Morin A M, Zähringer J, Kasper M, von Schmädel E, Suhayda A
Universitätsklinik für Anästhesiologie, Universitätsklinikum Ulm.
Anasthesiol Intensivmed Notfallmed Schmerzther. 1997 Jan;32(1):56-60. doi: 10.1055/s-2007-995011.
Inhalation of inorganic, inert dusts, like concrete dust, has generally not been considered dangerous. Very rarely alterations following chronic exposures can be observed, such as airflow obstruction and increased mucous secretion. Acute reactions in terms of acute respiratory failure have not been described so far.
The present case report introduces a 54-year old male patient who developed acute respiratory failure after sawing a concrete block for several hours without wearing a face mask. Save for a chronic obstructive pulmonary disease he was unremarkable for his past medical history. When the emergency physician arrived, oxyhaemoglobin saturation was only 54%. Severely obstructed breathing sounds and coarse bubbling rales over both lungs were audible. After endotracheal intubation, a great deal of white viscous mucus could be aspirated via the tubus. The chest radiograph after admission demonstrated cloudy, shadowed areas with emphasis on both lower lung fields. As pulmonary function did not improve inspite of drug therapy with prednisolone, theophylline, fenoterol, n-acetylcysteine and respiration therapy with 100% oxygen concentration, the patient was treated daily with bronchoscopic aspiration of the mucus. Only on the fourth day, after an additional ten hours in prone position, the lung function improved. The patient could be extubated on the fifth day. The final chest radiograph indicated no residuum apart from a very small shadowed area on the right angle between heart and diaphragm.

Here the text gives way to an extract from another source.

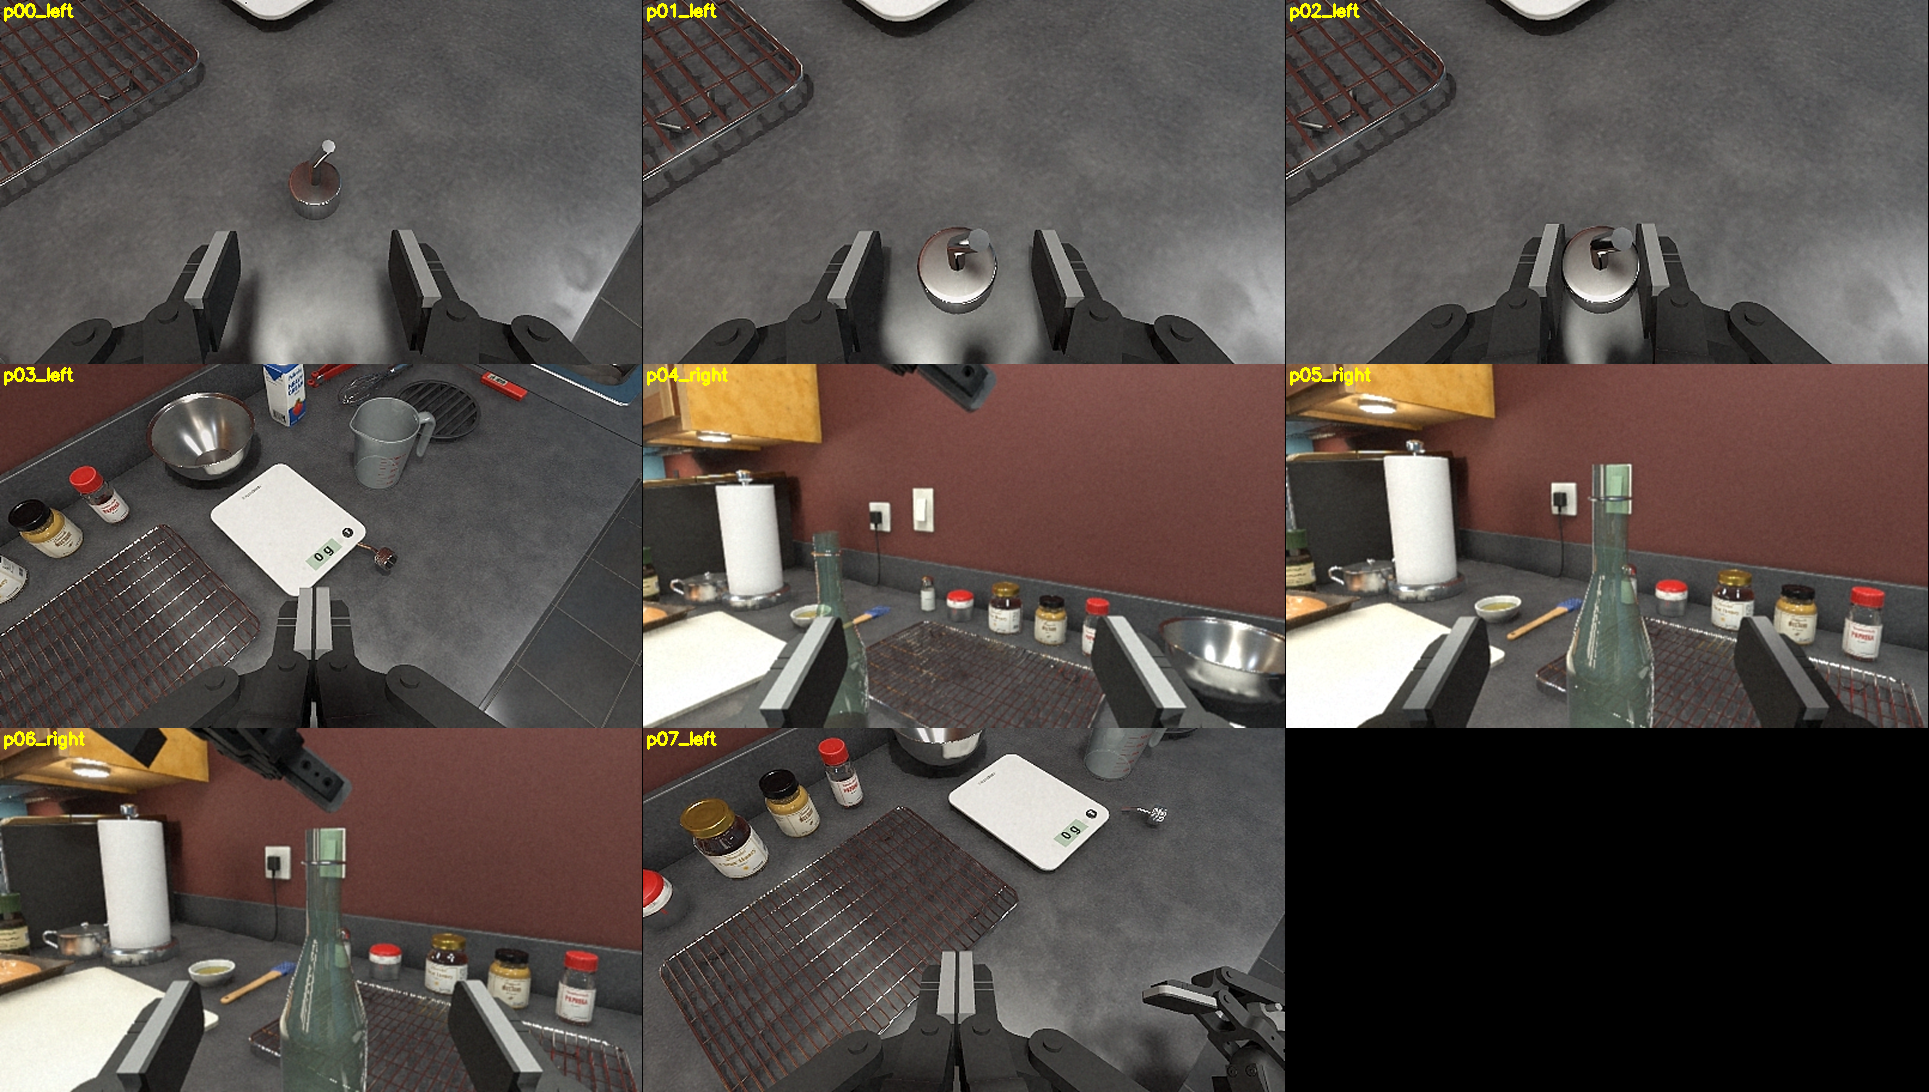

The inhalation of dusts, which have long been considered inert, can cause acute pulmonary reactions. We suggest that the massive, mechanical covering on the alveolar layer with still alkaline concrete dust in conjunction with a history of chronic bronchitis was responsible for the acute inflammation and oedematous swelling of the bronchial mucosa, bronchospasm, secretion of a highly viscid mucus, atelectasis, and thus for the ARDS.
吸入无机惰性粉尘,如混凝土粉尘,一般不被认为具有危险性。慢性接触后很少能观察到改变,如气流阻塞和黏液分泌增加。目前尚未有急性呼吸衰竭方面的急性反应报道。
本病例报告介绍了一名54岁男性患者,他在未戴口罩的情况下锯混凝土块数小时后出现急性呼吸衰竭。除慢性阻塞性肺疾病外,他既往病史无其他异常。急诊医生到达时,氧合血红蛋白饱和度仅为54%。两肺呼吸音严重受阻,可闻及粗大的水泡音。气管插管后,通过导管吸出大量白色黏稠黏液。入院后胸部X线片显示肺部有云雾状阴影区域,以下肺野为主。尽管使用泼尼松龙、茶碱、非诺特罗、N-乙酰半胱氨酸进行药物治疗,并采用100%氧浓度进行呼吸治疗,但肺功能仍未改善,因此每天对患者进行支气管镜下黏液抽吸治疗。仅在第四天,患者在俯卧位额外停留10小时后,肺功能才有所改善。患者于第五天拔管。最终胸部X线片显示除心脏与膈肌夹角右侧有一个非常小的阴影区域外,无残留病变。
长期以来被认为惰性的粉尘吸入可引起急性肺部反应。我们认为,大量碱性混凝土粉尘机械性覆盖肺泡层,再加上慢性支气管炎病史,是导致支气管黏膜急性炎症和水肿性肿胀、支气管痉挛、分泌高度黏稠黏液、肺不张,进而导致急性呼吸窘迫综合征的原因。